Put aside your preconceived notions about snow -- passionate love or passionate hatred for most, it seems -- and consider the big picture.
We are in moderate drought, and very blessed not to be in severe or extreme drought like parts of Alabama and Georgia.
We've just finished Roanoke's driest November on record, and 2007 appears likely to be one of only four years in the past 60 not to see 30 inches of rainfall.
If we stack some dry winter and spring months on top of that, we could be in Atlanta's position of worrying about our water supplies come summer.
Ample snow is inarguably one of the best cures for drought. Melting snow moistens the ground more evenly than rain, which tends to run off rapidly. A big snow is like getting a slow rain over several days.
True, we could get our needed snow this winter in a series of small to medium events rather than one or two big storms. The problem is that there are many things arguing against a repeated pattern of smaller winter storms.

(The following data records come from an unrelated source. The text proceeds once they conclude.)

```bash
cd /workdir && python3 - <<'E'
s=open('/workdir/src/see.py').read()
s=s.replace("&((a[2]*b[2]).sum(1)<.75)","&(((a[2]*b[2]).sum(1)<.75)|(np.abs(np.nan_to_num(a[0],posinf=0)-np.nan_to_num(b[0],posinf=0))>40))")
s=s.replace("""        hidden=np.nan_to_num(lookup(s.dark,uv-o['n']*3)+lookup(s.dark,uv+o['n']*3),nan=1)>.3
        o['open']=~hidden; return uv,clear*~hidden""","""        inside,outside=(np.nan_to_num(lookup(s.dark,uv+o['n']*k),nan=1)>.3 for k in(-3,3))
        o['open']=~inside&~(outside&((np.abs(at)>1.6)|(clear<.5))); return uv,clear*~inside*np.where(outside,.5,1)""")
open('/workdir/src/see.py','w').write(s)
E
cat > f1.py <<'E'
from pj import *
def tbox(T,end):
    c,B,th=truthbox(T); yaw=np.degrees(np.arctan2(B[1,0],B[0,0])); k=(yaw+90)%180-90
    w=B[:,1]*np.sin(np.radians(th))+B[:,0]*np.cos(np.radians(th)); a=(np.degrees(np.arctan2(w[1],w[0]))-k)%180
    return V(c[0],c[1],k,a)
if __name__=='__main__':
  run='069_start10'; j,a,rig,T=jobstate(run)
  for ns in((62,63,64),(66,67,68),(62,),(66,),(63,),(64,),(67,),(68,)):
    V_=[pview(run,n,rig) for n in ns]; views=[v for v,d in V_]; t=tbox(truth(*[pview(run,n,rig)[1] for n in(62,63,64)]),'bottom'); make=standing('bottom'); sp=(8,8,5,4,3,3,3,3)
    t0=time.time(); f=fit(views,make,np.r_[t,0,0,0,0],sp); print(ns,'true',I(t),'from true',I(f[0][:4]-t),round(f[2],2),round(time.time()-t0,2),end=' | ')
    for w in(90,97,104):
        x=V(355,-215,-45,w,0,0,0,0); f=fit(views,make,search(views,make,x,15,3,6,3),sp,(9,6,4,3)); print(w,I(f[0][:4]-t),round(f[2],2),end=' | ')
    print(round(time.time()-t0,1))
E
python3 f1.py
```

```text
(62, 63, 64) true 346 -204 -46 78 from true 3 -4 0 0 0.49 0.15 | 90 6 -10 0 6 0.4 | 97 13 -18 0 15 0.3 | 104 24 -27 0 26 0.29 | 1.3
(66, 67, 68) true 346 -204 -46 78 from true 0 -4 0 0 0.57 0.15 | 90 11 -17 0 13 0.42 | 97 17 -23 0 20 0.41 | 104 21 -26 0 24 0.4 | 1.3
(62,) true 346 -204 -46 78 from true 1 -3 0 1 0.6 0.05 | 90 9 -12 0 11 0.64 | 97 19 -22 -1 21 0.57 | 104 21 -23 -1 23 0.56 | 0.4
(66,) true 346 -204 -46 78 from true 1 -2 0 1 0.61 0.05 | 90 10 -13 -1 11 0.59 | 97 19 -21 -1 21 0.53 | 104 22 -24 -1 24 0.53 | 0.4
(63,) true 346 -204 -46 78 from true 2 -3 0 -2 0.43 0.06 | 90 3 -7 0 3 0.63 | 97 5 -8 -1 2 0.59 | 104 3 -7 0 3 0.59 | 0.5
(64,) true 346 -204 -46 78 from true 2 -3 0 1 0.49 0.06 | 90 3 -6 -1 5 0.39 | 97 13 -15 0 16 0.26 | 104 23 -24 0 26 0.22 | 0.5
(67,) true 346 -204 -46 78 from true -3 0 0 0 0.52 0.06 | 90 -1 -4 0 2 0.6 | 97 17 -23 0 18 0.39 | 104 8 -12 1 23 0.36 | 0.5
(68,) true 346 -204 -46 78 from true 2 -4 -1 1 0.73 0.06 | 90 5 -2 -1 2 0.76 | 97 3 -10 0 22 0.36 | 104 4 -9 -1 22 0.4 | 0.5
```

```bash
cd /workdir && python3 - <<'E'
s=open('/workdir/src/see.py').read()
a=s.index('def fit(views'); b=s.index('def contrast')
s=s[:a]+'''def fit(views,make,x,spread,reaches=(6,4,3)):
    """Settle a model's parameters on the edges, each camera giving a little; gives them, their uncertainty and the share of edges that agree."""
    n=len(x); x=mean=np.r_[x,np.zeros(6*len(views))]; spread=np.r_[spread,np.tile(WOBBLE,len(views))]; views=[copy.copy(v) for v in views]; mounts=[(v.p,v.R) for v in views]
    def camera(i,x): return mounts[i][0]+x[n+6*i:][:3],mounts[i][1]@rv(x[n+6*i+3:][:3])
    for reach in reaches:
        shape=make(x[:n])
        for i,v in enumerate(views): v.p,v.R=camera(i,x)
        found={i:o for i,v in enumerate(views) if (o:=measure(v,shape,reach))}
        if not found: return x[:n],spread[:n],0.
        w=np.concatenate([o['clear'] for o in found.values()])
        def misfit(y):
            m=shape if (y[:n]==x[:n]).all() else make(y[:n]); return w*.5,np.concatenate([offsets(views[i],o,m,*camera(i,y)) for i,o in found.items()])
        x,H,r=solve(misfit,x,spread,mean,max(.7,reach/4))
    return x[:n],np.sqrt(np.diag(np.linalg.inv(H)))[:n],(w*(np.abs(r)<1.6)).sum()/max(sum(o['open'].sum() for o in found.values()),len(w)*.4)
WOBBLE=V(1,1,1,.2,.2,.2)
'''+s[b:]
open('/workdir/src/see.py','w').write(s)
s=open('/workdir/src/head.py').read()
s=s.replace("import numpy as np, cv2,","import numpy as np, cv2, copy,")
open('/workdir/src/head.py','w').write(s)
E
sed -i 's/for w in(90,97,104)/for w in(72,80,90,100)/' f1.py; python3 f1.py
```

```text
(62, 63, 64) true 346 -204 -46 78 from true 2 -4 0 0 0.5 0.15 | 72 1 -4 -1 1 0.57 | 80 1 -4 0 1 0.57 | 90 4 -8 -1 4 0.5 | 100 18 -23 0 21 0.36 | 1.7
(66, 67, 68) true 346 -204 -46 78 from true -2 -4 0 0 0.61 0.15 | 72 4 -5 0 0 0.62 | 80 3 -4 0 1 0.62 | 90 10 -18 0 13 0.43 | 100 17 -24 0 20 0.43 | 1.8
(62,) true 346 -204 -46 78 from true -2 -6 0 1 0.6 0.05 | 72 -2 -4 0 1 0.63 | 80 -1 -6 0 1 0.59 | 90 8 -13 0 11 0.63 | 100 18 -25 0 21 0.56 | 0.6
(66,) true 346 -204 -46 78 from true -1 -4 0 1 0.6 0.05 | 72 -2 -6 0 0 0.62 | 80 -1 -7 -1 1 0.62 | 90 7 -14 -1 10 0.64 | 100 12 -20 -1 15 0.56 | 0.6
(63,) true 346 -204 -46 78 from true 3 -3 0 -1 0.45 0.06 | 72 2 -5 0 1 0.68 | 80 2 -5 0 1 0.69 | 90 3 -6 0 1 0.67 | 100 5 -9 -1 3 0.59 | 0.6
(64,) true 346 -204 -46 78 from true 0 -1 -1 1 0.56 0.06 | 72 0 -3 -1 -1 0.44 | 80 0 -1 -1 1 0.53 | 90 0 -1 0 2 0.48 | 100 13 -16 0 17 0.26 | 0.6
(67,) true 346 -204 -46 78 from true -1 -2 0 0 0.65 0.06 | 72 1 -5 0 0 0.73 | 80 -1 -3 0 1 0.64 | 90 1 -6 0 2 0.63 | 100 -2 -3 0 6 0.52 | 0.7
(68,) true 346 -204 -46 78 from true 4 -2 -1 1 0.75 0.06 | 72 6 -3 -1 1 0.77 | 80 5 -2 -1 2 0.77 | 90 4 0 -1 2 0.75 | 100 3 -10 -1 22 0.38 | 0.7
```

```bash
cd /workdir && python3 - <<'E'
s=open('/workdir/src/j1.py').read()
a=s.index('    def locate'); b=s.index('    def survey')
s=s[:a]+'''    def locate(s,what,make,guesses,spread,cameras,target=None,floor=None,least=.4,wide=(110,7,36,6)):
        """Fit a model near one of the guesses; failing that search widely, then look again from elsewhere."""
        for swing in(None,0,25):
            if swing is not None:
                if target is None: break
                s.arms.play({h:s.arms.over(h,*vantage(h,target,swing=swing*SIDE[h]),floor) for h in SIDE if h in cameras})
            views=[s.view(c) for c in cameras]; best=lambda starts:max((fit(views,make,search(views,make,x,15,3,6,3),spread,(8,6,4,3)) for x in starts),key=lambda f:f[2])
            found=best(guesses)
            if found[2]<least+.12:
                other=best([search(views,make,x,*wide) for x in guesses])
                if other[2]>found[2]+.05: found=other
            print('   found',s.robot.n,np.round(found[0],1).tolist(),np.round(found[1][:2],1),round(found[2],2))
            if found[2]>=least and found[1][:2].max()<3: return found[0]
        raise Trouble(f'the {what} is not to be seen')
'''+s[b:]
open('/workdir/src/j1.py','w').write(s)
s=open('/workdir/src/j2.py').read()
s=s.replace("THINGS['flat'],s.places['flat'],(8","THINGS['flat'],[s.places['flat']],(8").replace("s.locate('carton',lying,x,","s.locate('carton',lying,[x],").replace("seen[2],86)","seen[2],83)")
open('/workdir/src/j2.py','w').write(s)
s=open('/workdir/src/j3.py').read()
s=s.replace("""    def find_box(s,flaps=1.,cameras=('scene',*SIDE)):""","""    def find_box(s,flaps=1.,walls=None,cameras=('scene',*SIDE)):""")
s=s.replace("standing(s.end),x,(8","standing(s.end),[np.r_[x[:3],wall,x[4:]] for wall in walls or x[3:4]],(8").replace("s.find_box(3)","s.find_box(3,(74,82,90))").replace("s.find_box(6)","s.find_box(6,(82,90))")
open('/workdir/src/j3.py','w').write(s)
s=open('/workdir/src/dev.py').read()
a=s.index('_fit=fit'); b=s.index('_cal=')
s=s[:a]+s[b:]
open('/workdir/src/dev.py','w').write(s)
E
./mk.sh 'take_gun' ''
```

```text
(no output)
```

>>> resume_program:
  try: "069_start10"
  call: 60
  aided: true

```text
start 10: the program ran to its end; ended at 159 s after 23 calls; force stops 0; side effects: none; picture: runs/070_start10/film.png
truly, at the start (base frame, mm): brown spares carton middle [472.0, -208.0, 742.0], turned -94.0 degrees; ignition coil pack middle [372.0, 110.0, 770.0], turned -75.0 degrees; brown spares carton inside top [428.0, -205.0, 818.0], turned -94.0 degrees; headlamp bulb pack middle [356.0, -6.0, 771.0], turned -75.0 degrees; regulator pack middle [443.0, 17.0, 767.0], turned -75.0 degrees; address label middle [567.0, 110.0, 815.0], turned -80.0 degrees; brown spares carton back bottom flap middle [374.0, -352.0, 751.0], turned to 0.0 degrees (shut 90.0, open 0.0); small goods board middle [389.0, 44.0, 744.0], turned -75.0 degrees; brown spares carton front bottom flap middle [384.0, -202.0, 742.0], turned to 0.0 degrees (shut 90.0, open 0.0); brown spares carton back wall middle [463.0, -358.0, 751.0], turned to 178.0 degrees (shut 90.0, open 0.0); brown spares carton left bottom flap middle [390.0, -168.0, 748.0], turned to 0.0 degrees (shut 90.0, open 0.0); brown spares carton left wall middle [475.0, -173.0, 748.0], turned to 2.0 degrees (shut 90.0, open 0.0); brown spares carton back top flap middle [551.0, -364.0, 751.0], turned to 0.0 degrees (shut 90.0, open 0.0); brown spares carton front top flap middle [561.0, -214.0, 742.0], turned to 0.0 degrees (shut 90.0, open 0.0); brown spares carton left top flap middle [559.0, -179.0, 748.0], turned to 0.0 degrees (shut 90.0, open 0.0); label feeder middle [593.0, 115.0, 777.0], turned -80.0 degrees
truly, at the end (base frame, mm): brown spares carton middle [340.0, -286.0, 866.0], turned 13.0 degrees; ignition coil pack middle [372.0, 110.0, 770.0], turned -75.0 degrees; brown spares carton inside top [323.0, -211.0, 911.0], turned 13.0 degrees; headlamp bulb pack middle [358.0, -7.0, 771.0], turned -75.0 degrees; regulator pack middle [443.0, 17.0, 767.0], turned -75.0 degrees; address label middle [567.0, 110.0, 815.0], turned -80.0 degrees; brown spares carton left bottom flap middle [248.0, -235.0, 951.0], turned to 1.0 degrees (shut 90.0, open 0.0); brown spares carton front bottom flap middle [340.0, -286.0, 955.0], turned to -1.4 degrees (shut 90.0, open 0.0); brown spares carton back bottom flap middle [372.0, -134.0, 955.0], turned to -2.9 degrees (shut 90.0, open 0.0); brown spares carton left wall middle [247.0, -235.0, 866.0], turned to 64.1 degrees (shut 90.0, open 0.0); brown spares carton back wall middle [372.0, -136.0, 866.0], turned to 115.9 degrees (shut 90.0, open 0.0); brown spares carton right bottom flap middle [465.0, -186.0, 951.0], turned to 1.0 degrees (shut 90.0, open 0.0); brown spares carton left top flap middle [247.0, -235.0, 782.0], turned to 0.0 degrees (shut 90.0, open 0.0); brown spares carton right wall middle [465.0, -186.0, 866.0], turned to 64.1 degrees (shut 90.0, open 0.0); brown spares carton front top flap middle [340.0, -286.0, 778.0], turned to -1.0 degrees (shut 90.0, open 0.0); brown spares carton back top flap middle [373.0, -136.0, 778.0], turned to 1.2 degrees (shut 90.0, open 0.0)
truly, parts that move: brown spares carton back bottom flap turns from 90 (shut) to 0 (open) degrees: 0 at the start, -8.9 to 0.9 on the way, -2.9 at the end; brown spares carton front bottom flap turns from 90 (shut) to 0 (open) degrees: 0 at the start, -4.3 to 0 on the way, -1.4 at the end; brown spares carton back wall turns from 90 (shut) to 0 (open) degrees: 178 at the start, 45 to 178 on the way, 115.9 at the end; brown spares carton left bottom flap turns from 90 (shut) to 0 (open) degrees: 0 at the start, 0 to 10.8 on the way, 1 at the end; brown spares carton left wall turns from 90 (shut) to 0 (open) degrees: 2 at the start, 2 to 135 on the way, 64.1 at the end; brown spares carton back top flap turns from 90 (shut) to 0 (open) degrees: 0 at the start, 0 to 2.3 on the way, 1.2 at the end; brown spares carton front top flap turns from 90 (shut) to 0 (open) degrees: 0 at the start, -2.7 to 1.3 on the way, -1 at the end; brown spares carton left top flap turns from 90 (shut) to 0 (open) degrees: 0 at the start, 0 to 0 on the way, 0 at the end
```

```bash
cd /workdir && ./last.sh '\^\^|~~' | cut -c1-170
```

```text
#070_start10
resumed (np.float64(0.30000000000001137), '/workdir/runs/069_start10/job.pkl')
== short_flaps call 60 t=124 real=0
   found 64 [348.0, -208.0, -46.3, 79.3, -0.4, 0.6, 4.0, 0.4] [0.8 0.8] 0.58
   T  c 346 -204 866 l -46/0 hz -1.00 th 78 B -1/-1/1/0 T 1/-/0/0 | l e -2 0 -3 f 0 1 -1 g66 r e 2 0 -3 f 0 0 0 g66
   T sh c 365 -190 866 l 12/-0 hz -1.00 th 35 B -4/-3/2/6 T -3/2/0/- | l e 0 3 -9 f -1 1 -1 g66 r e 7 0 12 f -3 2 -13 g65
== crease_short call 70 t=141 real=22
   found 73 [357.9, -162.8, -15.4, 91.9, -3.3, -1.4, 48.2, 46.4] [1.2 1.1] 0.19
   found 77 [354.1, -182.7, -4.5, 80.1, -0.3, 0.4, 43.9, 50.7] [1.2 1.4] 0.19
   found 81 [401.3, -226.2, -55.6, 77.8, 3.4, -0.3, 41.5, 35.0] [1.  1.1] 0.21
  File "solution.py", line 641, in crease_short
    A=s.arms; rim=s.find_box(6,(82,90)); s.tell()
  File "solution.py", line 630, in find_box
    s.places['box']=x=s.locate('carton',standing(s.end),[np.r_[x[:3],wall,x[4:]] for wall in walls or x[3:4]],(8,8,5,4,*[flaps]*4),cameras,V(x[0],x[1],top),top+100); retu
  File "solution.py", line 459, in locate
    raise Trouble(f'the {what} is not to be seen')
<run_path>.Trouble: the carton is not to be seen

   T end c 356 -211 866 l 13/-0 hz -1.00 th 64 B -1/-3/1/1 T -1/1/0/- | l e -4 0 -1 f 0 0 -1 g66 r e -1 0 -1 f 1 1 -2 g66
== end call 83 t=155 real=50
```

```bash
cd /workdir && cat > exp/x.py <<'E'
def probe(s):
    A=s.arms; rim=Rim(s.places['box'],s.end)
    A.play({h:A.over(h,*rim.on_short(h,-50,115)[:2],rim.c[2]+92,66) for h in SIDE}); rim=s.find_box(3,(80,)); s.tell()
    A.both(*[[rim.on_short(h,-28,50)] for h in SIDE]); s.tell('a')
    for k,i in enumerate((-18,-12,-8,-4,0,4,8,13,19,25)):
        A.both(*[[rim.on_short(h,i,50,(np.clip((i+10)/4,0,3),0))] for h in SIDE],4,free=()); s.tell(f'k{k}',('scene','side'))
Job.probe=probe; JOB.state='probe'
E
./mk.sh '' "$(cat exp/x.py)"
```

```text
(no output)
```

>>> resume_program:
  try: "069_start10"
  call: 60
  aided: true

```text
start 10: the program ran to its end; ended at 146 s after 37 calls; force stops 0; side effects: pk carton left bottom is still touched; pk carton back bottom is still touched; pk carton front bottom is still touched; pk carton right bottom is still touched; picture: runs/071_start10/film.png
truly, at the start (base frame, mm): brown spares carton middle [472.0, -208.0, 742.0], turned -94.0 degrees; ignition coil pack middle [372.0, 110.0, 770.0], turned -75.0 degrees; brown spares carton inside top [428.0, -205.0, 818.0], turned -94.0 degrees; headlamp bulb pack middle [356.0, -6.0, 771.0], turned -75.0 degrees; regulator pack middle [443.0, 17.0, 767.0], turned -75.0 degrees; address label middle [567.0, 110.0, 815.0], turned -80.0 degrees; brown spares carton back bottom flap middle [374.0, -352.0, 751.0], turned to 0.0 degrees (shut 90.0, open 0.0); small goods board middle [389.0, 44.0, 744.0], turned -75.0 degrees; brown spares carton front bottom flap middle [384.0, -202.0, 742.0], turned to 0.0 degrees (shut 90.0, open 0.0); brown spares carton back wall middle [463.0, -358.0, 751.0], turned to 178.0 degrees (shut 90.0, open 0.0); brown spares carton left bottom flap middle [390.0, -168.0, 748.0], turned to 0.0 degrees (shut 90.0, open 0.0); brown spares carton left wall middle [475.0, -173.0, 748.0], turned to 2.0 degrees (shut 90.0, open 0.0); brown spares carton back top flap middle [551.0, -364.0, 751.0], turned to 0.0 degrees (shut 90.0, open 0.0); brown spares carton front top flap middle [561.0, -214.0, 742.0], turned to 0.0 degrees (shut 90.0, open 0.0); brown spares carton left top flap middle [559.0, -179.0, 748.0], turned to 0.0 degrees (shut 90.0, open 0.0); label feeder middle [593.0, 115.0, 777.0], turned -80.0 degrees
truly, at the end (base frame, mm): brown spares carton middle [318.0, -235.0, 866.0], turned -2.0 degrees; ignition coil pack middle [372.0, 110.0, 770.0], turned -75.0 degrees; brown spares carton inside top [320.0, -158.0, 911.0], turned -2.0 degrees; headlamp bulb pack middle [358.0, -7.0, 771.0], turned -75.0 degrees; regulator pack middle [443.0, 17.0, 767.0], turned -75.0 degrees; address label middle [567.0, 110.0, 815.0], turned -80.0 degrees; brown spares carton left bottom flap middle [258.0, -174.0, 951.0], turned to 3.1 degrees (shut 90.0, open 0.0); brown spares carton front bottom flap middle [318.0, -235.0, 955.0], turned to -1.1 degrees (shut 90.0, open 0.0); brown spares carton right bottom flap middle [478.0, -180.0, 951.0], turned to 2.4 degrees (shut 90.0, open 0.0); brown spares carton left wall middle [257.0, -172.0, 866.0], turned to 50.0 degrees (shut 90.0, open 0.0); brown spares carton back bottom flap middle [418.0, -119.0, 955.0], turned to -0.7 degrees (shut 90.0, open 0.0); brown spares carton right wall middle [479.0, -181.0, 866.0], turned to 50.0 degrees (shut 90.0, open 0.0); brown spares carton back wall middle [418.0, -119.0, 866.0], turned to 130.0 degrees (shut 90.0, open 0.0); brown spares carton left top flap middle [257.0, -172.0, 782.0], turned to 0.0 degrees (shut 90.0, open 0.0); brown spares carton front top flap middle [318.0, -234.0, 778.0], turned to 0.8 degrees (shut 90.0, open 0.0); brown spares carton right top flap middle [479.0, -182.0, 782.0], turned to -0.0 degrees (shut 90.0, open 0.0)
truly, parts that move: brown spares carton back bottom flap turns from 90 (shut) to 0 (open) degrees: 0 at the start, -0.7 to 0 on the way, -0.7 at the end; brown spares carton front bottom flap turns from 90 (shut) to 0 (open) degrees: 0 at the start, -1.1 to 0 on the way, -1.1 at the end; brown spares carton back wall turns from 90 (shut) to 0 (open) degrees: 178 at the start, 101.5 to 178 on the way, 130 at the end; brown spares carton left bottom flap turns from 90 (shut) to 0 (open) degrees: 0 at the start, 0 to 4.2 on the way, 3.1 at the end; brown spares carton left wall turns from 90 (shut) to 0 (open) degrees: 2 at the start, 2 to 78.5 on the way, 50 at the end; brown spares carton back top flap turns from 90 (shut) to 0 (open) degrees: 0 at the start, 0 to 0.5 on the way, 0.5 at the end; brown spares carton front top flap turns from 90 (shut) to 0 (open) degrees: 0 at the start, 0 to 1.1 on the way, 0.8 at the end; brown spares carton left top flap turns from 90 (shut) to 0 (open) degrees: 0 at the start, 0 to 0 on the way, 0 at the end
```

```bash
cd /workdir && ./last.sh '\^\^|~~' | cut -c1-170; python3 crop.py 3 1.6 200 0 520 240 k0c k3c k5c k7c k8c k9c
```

La Nina is occurring in the Pacific. The colder-than-normal waters in the central Pacific correlate strongly to mild and dry winter weather through much of the southern United States. We're on the north edge of the area where this correlation is the strongest.
During La Nina, we usually do not get a lot of those juicy storm systems that move out of the Pacific and cross the southern U.S.
Then there is that self-propagating nature of drought. It's much more pronounced in summer, when heat comes into play, but can be noticeable in winter, too.
Areas with dry ground have less surface evaporation, so the atmosphere tends to have less moisture. As a result, it's harder to get precipitation to occur over that dry ground. Some weaker systems that would cause substantial precipitation in wetter times might struggle to yield even a few droplets or snowflakes as the dry air sucks up what moisture is available.
The area of driest ground is to our south and southwest, between our region and our primary source of atmospheric moisture, the Gulf of Mexico. It's possible that has already had some impact in our last two potential rainmaking systems, producing scarcely anything.
So some of the weaker disturbances coming across the south that would typically give us our 2- to 4-inch snows may struggle as they come over the new "desert of the Southeast."
I think we'll have enough cold air, intermittently, for some winter storm threats, probably more cold days and less extremely warm ones than last winter.
The pattern over the northern Atlantic the next couple of weeks will be ideal to push Arctic air southward over us, beginning early next week. If that pattern becomes habitual, we could have a much colder winter than anyone is forecasting.
But the lack of moisture is a huge issue. So even if it's cold, we may be hard-pressed to get it to be white.
There's always a chance that one storm system can sweep into the Gulf of Mexico at just the right time, combine with Arctic air oozing south from Canada at just the right time and roar up the East Coast to spread a mighty wallop of white.
I could be wrong, and frequently have been in recent winter "guesscasts," but I think we're looking for that one home run if we want to see drought-easing snowfall. And the odds are against it.
If we can't get much snow this winter, we need the next best thing, which is a lot of rain during winter and spring. I think all of you snow lovers and snow haters despise cold rain.